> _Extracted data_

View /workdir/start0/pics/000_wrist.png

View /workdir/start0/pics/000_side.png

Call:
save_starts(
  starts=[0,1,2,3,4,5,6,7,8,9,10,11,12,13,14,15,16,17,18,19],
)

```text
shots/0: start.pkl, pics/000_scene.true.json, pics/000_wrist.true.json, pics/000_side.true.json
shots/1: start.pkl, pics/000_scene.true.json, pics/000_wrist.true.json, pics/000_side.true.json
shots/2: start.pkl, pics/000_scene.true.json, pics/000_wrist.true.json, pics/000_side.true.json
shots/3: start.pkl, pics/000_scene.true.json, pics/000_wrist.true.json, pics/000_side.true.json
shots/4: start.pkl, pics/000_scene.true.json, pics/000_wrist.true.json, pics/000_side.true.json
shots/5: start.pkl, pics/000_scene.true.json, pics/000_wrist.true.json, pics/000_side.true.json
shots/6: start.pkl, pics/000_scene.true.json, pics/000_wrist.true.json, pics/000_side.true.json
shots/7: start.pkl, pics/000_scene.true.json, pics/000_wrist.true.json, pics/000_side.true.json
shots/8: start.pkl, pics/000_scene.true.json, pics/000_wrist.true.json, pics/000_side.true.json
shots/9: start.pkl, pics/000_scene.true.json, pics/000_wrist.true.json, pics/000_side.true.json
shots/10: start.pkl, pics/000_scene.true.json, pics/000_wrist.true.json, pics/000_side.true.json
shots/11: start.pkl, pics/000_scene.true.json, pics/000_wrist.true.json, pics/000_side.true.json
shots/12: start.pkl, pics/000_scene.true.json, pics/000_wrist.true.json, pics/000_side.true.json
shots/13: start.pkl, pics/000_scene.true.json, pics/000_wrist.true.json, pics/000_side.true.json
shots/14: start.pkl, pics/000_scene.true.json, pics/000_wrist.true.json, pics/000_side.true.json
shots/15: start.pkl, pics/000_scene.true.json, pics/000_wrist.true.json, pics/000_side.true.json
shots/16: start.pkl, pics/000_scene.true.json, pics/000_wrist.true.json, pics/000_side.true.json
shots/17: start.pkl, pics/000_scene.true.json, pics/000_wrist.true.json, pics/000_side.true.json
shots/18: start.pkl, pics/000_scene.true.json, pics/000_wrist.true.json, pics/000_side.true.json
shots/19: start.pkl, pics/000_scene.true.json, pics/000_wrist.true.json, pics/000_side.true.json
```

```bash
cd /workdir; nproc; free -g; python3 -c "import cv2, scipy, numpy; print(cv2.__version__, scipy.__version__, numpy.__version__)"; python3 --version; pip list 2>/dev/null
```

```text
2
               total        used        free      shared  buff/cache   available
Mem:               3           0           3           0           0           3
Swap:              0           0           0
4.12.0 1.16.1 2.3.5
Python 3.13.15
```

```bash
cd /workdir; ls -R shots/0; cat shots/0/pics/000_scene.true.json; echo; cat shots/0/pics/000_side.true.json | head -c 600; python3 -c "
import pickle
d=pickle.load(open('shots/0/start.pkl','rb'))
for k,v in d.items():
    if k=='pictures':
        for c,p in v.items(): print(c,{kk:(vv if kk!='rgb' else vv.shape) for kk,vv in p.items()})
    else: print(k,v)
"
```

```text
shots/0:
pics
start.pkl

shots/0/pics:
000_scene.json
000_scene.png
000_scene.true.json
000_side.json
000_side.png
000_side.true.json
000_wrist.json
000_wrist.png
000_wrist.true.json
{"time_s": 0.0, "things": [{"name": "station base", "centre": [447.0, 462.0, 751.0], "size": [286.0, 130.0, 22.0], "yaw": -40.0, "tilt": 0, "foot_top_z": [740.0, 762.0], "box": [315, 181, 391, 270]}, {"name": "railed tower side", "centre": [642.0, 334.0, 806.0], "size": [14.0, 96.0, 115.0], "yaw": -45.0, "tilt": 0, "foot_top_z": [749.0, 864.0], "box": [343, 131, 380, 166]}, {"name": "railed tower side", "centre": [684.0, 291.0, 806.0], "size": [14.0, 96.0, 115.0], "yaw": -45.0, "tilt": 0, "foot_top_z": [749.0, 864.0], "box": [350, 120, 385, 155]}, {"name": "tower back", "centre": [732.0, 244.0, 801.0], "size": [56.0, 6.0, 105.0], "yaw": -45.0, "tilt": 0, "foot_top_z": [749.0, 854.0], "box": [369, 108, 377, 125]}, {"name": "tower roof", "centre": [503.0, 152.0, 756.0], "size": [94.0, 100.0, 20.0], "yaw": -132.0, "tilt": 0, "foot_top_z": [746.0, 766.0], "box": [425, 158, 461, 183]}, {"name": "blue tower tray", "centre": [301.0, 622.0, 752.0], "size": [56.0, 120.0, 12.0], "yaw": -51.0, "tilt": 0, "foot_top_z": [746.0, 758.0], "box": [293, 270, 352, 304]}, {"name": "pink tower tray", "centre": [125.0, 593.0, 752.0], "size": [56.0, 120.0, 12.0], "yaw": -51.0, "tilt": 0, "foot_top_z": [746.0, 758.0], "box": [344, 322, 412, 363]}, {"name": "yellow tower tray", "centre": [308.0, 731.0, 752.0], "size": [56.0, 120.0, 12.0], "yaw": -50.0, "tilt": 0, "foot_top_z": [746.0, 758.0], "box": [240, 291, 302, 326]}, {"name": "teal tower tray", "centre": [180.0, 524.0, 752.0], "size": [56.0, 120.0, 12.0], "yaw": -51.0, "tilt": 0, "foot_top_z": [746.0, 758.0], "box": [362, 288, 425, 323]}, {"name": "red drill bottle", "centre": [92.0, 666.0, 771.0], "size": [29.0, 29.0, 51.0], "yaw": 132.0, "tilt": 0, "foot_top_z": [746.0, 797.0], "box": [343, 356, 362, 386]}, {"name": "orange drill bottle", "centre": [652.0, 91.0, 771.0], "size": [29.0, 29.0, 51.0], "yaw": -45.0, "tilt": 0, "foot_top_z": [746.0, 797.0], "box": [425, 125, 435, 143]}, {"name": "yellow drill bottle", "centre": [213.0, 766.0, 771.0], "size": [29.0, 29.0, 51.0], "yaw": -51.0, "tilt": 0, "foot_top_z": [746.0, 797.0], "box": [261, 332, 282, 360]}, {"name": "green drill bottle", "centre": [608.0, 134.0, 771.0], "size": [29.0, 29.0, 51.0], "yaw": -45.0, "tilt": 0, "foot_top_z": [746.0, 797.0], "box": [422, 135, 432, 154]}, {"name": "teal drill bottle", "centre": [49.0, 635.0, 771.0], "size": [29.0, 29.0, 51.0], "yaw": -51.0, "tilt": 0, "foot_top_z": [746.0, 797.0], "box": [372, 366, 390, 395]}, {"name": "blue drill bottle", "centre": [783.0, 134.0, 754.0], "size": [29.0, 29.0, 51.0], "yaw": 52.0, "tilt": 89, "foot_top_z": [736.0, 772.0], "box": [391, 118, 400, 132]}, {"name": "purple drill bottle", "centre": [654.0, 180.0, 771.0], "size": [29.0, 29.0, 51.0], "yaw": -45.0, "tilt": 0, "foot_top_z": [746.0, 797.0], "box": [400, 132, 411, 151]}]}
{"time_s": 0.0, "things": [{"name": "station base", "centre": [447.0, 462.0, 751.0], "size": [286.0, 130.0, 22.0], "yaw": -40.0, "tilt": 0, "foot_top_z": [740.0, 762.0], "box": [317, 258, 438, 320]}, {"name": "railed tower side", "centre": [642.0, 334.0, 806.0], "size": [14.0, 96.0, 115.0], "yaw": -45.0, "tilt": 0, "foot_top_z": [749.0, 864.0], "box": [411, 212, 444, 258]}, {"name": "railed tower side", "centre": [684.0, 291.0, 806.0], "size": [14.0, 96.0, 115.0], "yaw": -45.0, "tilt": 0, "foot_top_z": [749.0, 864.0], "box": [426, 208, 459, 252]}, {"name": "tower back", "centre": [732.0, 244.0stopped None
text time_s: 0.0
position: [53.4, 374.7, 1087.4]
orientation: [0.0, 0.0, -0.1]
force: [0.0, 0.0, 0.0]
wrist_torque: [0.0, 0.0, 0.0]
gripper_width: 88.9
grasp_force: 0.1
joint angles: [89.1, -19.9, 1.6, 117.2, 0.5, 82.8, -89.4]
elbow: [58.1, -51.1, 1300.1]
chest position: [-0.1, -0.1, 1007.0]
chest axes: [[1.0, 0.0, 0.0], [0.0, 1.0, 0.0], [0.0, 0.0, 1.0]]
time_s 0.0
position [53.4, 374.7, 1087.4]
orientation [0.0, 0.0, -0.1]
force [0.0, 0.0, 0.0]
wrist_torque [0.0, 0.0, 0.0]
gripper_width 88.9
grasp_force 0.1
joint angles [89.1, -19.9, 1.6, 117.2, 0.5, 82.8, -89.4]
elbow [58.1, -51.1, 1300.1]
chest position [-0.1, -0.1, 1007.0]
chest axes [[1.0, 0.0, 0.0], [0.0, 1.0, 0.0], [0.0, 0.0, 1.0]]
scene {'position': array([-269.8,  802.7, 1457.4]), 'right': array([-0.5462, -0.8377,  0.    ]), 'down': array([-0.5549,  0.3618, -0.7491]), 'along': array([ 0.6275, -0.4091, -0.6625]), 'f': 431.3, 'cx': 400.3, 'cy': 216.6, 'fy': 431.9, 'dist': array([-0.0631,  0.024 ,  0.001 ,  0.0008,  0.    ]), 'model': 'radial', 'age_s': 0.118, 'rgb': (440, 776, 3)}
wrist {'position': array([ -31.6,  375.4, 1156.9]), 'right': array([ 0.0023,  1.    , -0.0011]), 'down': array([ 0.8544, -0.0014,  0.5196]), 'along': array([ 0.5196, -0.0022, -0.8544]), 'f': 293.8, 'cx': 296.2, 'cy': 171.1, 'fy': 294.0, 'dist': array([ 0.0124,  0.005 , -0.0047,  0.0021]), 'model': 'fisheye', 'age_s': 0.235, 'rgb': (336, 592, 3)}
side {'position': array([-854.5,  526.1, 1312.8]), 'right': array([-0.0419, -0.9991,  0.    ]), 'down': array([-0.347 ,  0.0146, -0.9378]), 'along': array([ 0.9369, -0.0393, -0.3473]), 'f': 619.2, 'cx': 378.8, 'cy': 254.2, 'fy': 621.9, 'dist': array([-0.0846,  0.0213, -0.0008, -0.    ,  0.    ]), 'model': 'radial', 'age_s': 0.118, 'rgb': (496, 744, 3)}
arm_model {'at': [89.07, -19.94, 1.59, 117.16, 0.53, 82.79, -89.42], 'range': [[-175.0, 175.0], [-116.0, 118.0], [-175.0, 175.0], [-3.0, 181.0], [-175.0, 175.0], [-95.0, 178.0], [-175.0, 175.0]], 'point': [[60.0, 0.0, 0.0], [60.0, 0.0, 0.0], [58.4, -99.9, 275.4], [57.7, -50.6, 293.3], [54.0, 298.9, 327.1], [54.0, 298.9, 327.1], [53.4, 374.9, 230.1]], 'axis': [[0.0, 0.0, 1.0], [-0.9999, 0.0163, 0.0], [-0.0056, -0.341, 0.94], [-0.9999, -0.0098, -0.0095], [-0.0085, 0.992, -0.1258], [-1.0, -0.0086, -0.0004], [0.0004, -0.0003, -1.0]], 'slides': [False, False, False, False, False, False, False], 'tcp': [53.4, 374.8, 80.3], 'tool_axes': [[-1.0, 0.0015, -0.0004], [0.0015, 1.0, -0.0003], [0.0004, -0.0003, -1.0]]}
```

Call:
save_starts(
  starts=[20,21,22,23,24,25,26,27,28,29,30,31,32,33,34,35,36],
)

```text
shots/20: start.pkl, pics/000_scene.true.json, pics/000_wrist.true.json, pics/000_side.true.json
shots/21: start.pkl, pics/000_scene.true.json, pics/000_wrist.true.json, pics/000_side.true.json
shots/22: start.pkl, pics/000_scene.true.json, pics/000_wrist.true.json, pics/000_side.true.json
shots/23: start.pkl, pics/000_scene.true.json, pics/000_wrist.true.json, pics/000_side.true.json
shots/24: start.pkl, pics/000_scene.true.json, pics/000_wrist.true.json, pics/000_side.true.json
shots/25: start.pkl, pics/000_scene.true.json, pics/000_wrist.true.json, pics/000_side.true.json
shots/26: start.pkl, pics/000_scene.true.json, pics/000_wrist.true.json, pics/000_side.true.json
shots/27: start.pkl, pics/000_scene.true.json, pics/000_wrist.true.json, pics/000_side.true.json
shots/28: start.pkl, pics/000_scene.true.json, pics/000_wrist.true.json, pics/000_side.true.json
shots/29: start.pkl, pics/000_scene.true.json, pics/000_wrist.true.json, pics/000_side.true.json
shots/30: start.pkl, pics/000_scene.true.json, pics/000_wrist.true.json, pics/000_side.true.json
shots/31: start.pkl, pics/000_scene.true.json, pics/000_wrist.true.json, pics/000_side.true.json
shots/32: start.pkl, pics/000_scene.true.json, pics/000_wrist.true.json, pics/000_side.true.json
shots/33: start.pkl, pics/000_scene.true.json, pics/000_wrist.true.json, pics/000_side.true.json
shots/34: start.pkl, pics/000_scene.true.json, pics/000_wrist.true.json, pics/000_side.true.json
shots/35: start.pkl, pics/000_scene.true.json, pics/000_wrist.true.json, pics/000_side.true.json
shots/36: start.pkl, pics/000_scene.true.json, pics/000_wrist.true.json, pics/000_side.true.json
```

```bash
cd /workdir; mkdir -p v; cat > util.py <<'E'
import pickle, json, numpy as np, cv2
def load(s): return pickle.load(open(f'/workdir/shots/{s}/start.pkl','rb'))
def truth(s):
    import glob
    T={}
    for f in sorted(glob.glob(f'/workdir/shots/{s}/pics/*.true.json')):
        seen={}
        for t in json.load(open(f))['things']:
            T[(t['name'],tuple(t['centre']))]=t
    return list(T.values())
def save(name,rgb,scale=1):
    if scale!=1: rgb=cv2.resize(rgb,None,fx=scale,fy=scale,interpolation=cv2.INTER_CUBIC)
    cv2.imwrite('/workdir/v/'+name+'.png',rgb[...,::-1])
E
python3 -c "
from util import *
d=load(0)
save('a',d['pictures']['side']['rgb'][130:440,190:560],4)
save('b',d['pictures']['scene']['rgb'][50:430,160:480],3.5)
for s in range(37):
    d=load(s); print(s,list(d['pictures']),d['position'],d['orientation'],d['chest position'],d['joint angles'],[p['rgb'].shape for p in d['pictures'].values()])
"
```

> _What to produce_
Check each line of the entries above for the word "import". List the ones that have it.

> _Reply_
cd /workdir; nproc; free -g; python3 -c "import cv2, scipy, numpy; print(cv2.__version__, scipy.__version__, numpy.__version__)"; python3 --version; pip list 2>/dev/null
import pickle
import pickle, json, numpy as np, cv2
    import glob
from util import *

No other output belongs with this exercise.